Cricket is still a gentleman’s game, or at least, a man’s game. Things appear to have improved, sure. There is a World Cup for the ladies, and Test Series’ too, but they seldom get even a fraction of the spotlight that favours the opposite sex.

Not surprisingly, then, parents are reluctant to let their daughters don flannels. Consider this story, much like Jasminder from Bend it like Beckham Indian skipper Jhulan Goswami– one of the best pacers in the world– had to hide her cricket kit on a tree so her mother would not discover that she was sneaking out to play tennis ball cricket that too with the boys!

“I used to play cricket tournament with boys,” revealed Jhulan candidly. “My mother was so against it and never spared me if she ever found out. So I had a kit which I would tie to a tree and as soon as a friend would inform me about a match, I would wait for my mother to go out and I would get the kit from top of the tree and run for the match,” she laughs recalling those days.

For Jhulan, the situation would get worst if her mother found out. “If my mother found out, she would burn my bit.”

But this never deterred Jhulan from pursuing the sport. She would go to any extent to get on the field and bowl a few overs with a tennis ball.

“I used to bunk school to play cricket, which used to anger my parents a lot. But once I started playing well, things changed. But initially it was like hell for me,” recollects the Arjuna awardee.

Getting the world to take women cricketers seriously is not easy, and to that end, family support counts for plenty.

Veteran cricketer and coach Sudha Shah put things in perspective. “I think family support is very important, no matter if you are from a big city or small. There are some families in the city even now where parents are old fashioned and don’t want their daughters to play cricket,” she explains.

In the 90s, it was a matter of going door-to-door requesting people to send their daughters to play cricket, recounts Shah. “I remember earlier we had to go house to house, speaking to the parents and requesting them to send their daughters for practice. Things are a lot better now,” she says.

“Now that the women’s cricket is a part of BCCI, a lot has changed. The girls are lucky bunch now. The facilities are very good compared to earlier. Once we start winning big tournaments, things will only get better. We are moving forward in the right director,” says Jhulan.

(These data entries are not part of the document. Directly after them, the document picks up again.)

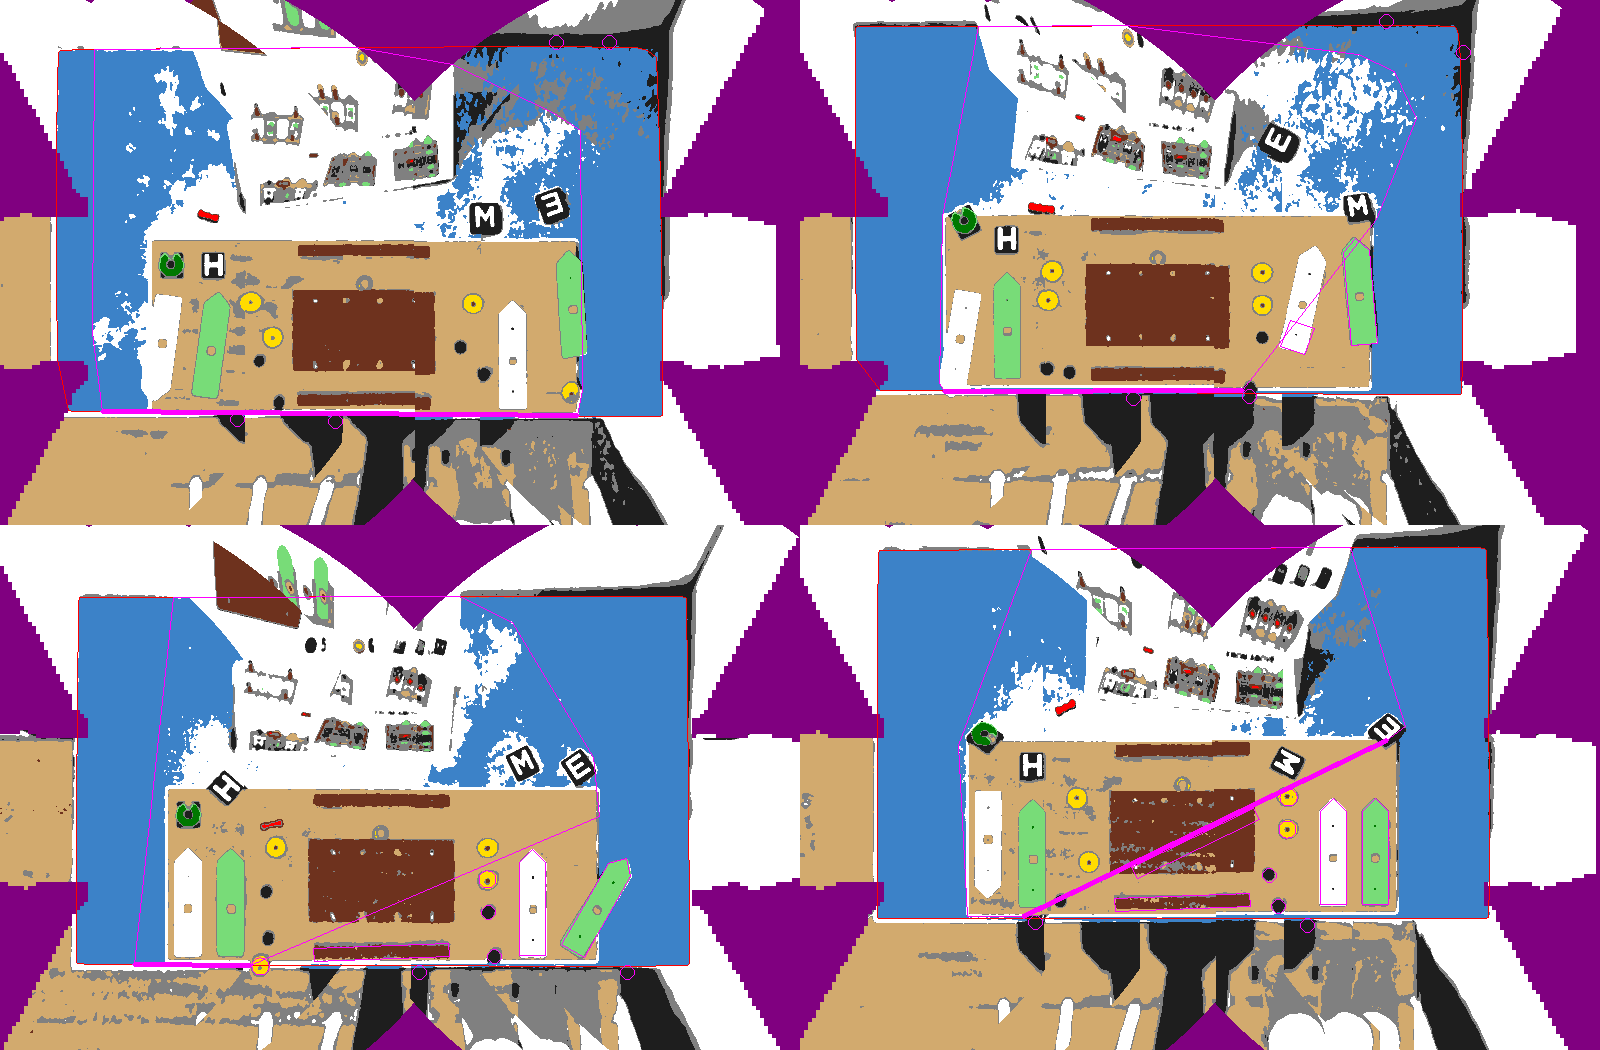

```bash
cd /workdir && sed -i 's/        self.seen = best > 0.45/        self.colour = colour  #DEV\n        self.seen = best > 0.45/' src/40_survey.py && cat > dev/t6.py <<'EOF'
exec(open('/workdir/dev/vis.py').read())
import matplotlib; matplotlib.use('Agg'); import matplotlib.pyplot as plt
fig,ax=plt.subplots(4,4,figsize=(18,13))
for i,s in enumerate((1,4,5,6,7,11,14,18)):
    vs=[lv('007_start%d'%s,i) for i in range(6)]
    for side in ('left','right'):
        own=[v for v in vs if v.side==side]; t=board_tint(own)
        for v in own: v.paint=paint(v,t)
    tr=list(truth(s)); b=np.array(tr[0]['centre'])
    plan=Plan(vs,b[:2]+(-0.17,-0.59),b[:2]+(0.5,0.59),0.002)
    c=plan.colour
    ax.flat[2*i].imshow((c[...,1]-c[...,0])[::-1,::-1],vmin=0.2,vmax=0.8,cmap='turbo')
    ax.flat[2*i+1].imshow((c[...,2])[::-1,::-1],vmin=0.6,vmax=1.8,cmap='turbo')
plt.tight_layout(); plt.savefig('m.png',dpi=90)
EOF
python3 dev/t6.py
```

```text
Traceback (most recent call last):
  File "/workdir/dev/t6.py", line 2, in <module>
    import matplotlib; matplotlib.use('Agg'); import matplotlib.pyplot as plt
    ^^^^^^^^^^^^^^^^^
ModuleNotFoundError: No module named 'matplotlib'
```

The Indian women’s team has done exceedingly well over the past few years. Mithali Raj and Jhulan Goswami even rank in the top five among world’s best batswomen and bowlers respectively. They even won the Asia Cup T20 tourney recently but even to this day getting the world to take notice of women’s cricket and take them seriously is not easy. “Some of them still raise eyes brows when we tell them we play cricket for a living,” Jhulan concluded.

Braving the odds, though, they pick up the willow and swing their arms. The game, after all, is still theirs to be played.